My lecture and post was about a concept, an idea, a value, and what it means, what it implies. At root - is concern for humanity.



Rahul said...

sdavid hardiman has written a book called "feeding the baniya" on the way in which the adivasis of gujarat have been exploited by the usurers. in that book he has given a detailed historical survey on how there has always been an aversion to usury cutting across cultures and religions. and islamic banking is an expression of this aversion that is there in the kuran also. what i was trying to point out was that usury is a secondary phenomenon that can arise only after private capital accumulation. if there is private capital accumulation then there will also be usury. what else can one say of the leveraged buyout of corus by tata but that it is an example of modern day usury. the dutch banks which have been the world's leading usurers for close to seven centuries now are the main funders of this dubious purchase whose costs will have to be borne by the adivasis in india who will be displaced to provide the tatas with cheap iron-ore to pay back the heavy debt.
as you know i am a hard boiled anarchist and feel in my heart of hearts that there is no other solution to the human predicament other than living in small communities because in large agglomerations we tend to lose our humanness and instead become machines. profit seeking machines.

rama said...

Thanks for this elaboration Rahul. I think in any effective social arrangement there would have to be scope for utilising human enterprise and ingenuity, fuelled by the individual profit motive. But this can be fuelled as much by an altruistic motive. Individual motives and societal goals have to be harmonised. Private capital accumulation by itself need'nt be a bad thing, if the capitalist has societal concerns. He thus becomes a social entrepreneur.
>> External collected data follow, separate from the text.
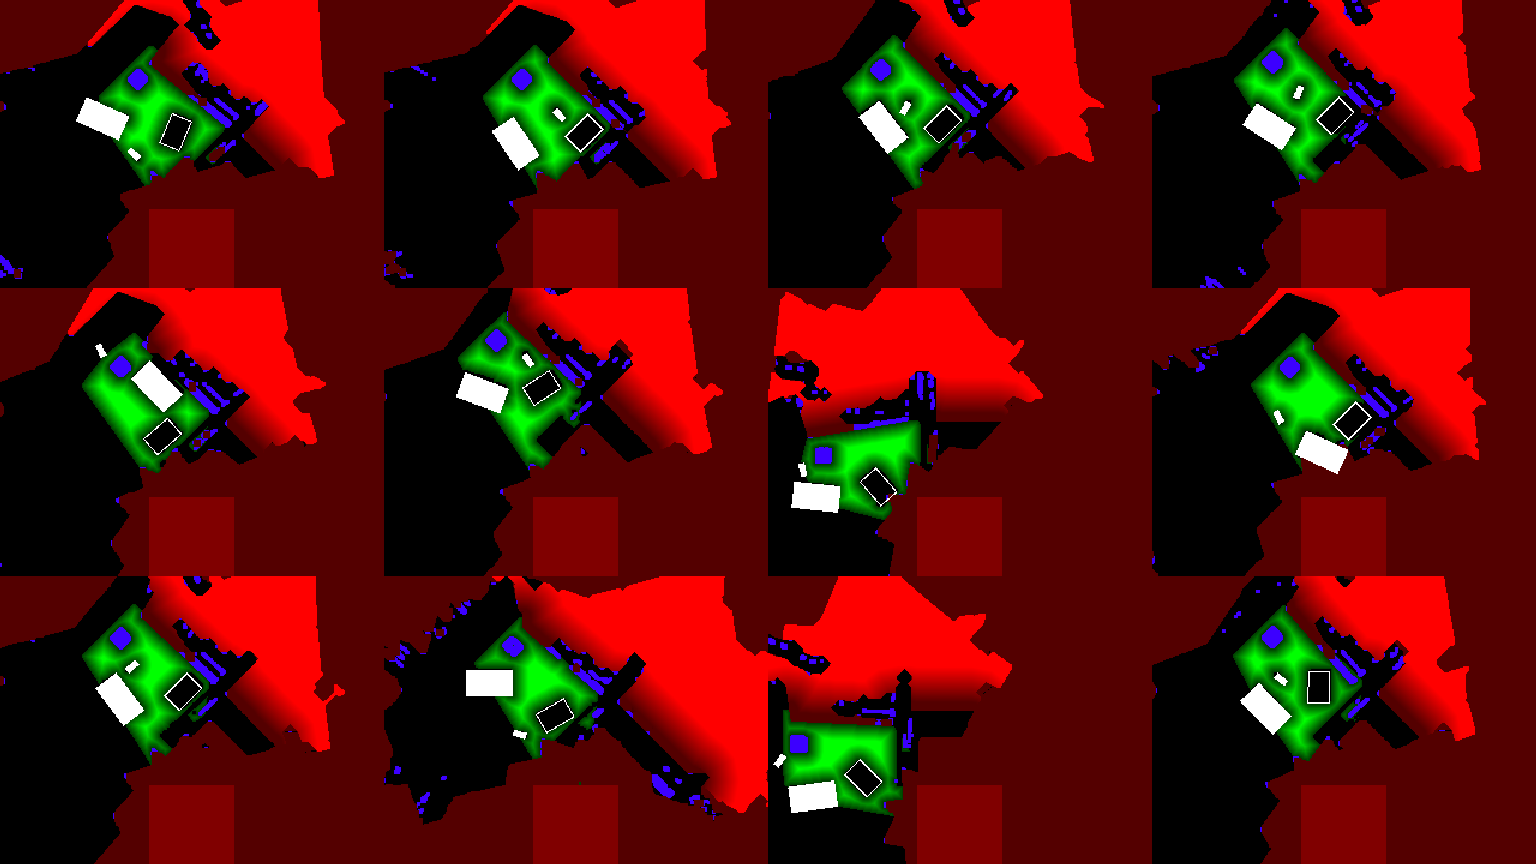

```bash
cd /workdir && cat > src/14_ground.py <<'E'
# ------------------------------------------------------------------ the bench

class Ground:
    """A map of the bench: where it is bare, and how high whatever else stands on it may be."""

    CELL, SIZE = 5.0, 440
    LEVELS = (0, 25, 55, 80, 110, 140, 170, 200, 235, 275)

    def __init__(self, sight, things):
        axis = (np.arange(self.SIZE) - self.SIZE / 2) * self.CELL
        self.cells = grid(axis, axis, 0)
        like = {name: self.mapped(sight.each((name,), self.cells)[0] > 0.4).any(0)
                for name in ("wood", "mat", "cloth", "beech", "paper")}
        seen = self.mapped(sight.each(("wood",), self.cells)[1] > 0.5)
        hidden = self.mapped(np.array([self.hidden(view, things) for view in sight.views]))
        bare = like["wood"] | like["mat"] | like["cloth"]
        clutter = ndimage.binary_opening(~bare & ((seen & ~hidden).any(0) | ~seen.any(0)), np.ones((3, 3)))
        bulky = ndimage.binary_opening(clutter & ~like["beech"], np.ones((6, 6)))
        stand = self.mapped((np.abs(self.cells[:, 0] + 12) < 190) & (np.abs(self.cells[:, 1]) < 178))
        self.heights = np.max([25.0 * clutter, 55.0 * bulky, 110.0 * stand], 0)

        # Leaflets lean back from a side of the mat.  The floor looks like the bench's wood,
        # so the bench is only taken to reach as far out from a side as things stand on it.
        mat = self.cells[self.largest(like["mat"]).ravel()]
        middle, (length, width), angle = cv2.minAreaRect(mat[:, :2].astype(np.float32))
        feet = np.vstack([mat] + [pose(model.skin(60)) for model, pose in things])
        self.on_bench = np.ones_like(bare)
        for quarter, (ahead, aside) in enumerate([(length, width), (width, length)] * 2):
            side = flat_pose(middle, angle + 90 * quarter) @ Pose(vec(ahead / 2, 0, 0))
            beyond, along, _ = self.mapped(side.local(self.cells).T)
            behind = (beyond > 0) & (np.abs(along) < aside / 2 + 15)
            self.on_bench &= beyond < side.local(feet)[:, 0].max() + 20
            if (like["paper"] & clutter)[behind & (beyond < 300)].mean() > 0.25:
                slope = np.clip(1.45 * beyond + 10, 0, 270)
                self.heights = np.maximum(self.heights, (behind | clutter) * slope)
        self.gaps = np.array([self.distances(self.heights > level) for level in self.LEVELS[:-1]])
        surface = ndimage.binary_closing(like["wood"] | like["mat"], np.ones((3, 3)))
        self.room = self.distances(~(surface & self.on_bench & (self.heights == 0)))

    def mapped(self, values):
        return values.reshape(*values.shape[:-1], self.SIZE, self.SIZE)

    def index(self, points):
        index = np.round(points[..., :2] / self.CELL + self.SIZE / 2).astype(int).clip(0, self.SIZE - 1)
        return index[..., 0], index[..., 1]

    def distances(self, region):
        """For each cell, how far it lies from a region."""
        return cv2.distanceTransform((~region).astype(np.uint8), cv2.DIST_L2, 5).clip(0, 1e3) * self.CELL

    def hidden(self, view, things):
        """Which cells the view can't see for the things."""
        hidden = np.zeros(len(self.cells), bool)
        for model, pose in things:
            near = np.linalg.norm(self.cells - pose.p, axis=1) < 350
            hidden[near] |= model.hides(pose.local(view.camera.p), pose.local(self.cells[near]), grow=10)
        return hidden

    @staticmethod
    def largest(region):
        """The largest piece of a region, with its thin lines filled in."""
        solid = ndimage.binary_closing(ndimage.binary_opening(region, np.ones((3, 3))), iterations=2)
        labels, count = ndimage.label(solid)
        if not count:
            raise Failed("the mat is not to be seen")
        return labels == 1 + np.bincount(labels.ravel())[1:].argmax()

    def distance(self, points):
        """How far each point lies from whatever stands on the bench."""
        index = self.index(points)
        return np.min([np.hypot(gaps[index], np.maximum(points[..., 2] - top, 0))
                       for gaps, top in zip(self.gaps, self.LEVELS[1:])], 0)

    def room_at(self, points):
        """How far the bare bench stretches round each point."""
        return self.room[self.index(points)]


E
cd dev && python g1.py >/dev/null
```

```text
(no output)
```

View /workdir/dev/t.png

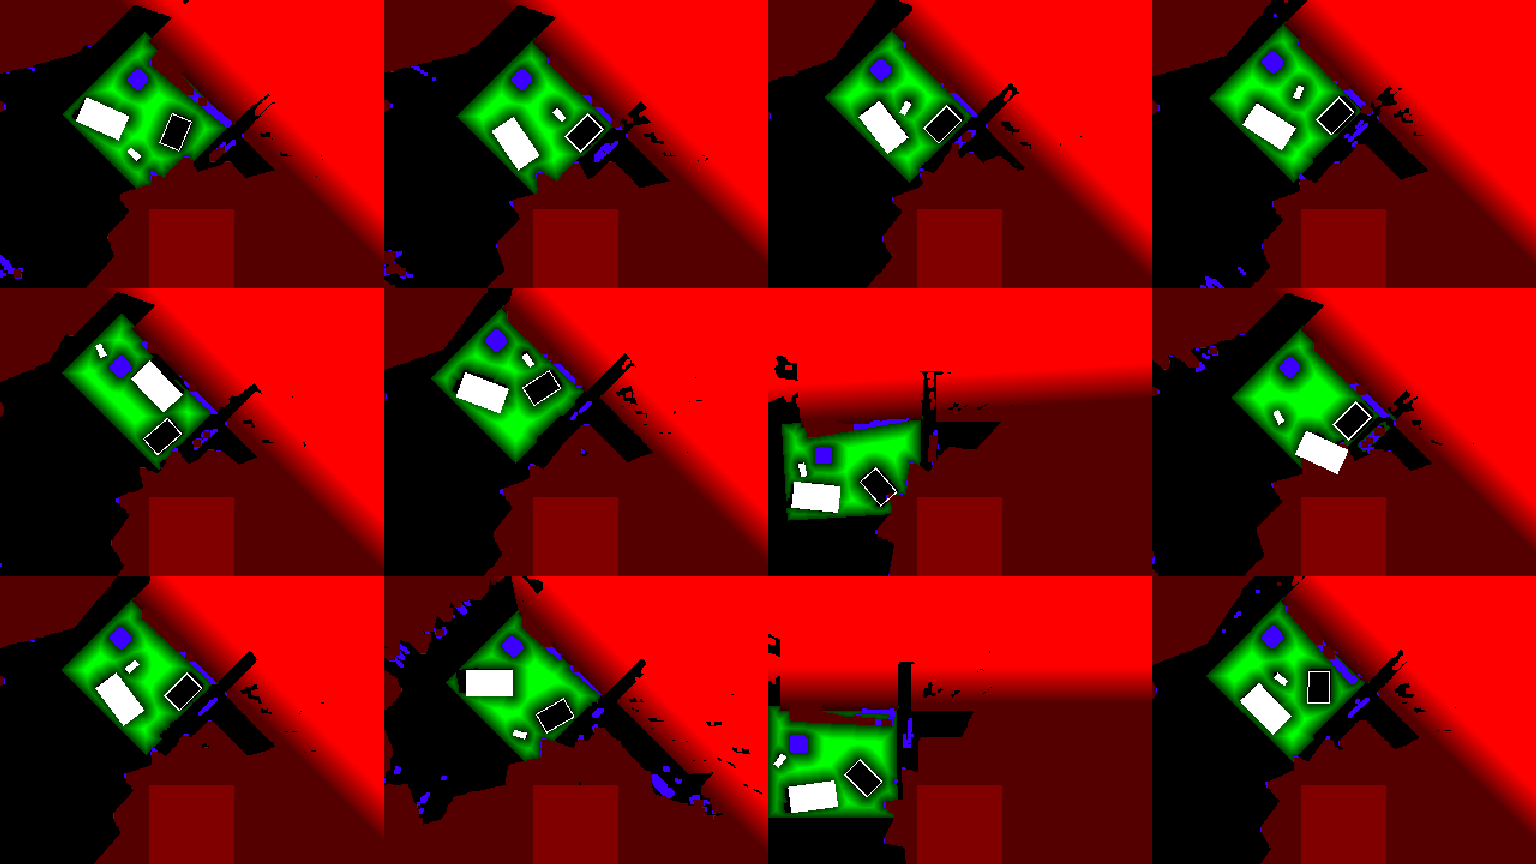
Yes, I would agree that the world needs to be composed of small communities, if sustainability is to be achieved. But how is that going to happen starting from today's megalopolises? Only after their destruction?! Living in Calcutta, and having recetly travelled to Delhi, Madras, Bombay, Bangalore - cities are ugly, polluted, frightening, toxic in every way. The city is the root of all problems - is how I feel now! As soon as possible - I would like to be very far from cities. But what of all the humble city-dwellers who have no choice but to remain there and suffer and struggle?

Anarchist - I'm increasingly feeling that way. Perhaps only anarchists can help to re-engineer things towards some humanity and sanity!